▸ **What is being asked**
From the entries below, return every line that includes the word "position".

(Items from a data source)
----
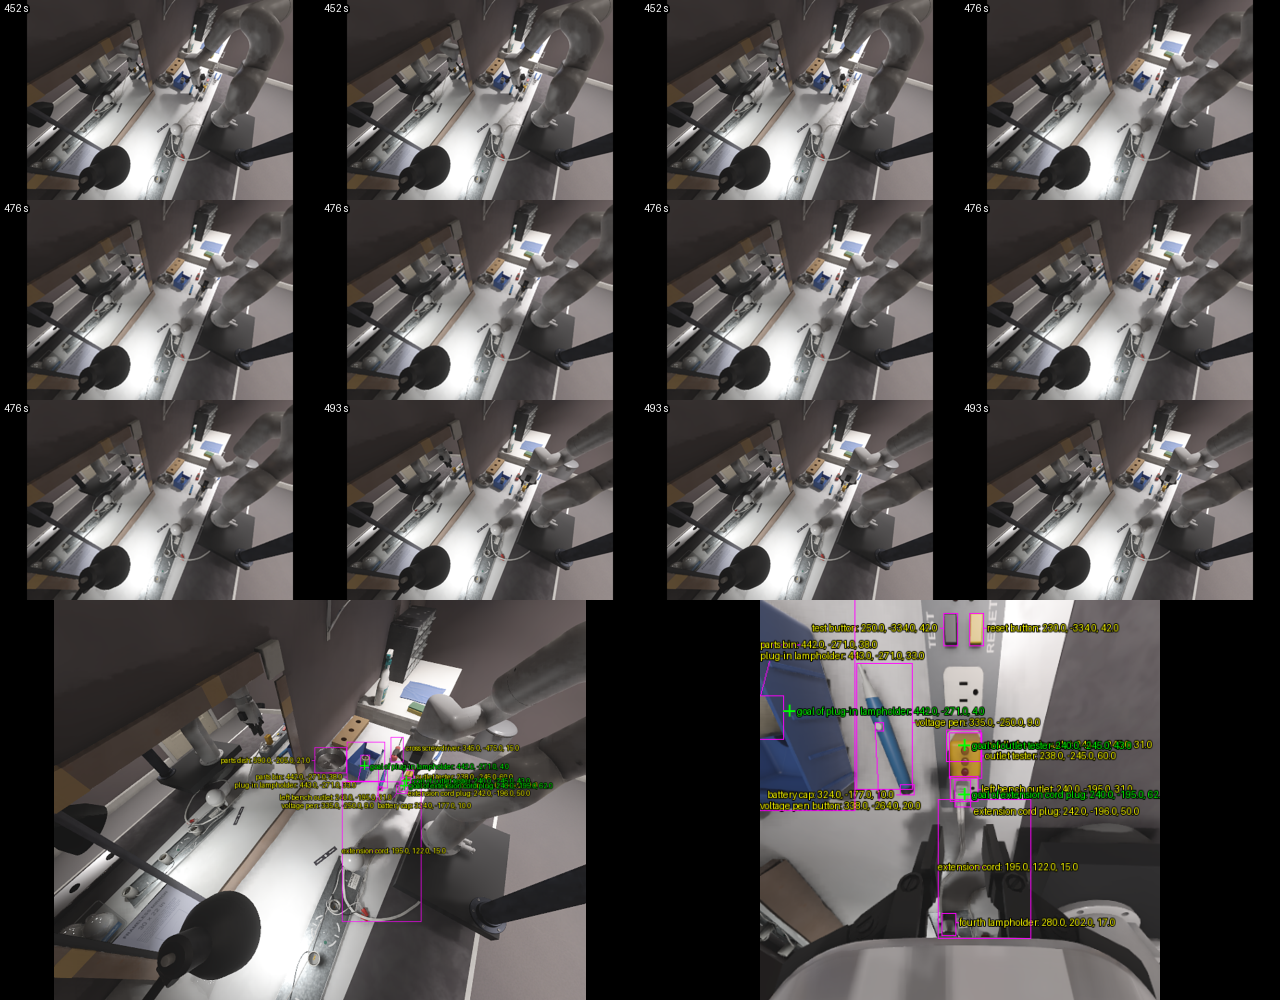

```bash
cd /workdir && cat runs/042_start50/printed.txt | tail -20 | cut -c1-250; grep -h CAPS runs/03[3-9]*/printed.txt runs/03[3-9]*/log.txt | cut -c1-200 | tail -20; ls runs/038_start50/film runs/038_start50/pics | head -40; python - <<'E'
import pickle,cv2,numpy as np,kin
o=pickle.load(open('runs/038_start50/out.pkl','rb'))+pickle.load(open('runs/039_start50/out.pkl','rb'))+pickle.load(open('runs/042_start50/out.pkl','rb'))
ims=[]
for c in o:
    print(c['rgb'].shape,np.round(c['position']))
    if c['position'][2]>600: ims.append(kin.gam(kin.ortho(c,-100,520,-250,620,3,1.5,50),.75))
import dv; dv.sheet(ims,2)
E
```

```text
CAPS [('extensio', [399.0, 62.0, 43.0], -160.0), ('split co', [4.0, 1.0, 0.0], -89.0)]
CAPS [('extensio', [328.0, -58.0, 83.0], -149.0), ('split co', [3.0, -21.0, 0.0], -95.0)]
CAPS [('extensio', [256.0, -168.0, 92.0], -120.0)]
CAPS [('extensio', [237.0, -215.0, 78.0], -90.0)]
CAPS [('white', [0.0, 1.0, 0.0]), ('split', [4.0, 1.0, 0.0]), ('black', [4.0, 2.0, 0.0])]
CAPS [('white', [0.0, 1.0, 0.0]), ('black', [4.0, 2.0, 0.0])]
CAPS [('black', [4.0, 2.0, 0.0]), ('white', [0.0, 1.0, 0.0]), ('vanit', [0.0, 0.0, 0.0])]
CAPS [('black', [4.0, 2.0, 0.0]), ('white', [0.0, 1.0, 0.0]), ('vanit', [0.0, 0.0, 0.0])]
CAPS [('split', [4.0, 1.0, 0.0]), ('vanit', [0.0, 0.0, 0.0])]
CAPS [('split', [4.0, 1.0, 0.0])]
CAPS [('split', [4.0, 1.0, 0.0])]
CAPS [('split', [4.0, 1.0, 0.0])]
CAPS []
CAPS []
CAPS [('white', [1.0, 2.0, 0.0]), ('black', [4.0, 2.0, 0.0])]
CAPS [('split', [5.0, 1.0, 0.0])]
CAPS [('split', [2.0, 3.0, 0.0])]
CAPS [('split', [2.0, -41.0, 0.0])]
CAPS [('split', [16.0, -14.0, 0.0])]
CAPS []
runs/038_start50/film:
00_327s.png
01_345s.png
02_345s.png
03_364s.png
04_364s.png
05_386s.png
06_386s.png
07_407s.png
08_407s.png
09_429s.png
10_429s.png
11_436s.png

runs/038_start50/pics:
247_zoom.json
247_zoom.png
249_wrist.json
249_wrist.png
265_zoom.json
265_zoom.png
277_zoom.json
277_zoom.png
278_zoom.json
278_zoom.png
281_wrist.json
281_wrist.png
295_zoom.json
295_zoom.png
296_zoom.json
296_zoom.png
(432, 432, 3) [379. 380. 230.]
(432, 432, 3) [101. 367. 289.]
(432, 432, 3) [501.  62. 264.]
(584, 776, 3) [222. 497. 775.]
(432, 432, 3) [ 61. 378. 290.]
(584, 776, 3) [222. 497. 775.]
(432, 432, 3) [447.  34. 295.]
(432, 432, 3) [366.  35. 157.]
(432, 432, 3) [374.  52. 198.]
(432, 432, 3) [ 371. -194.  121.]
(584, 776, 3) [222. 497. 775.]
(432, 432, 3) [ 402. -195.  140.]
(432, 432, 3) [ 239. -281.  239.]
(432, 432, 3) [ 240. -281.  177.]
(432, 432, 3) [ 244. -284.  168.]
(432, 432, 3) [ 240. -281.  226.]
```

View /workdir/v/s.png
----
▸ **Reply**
    print(c['rgb'].shape,np.round(c['position']))
    if c['position'][2]>600: ims.append(kin.gam(kin.ortho(c,-100,520,-250,620,3,1.5,50),.75))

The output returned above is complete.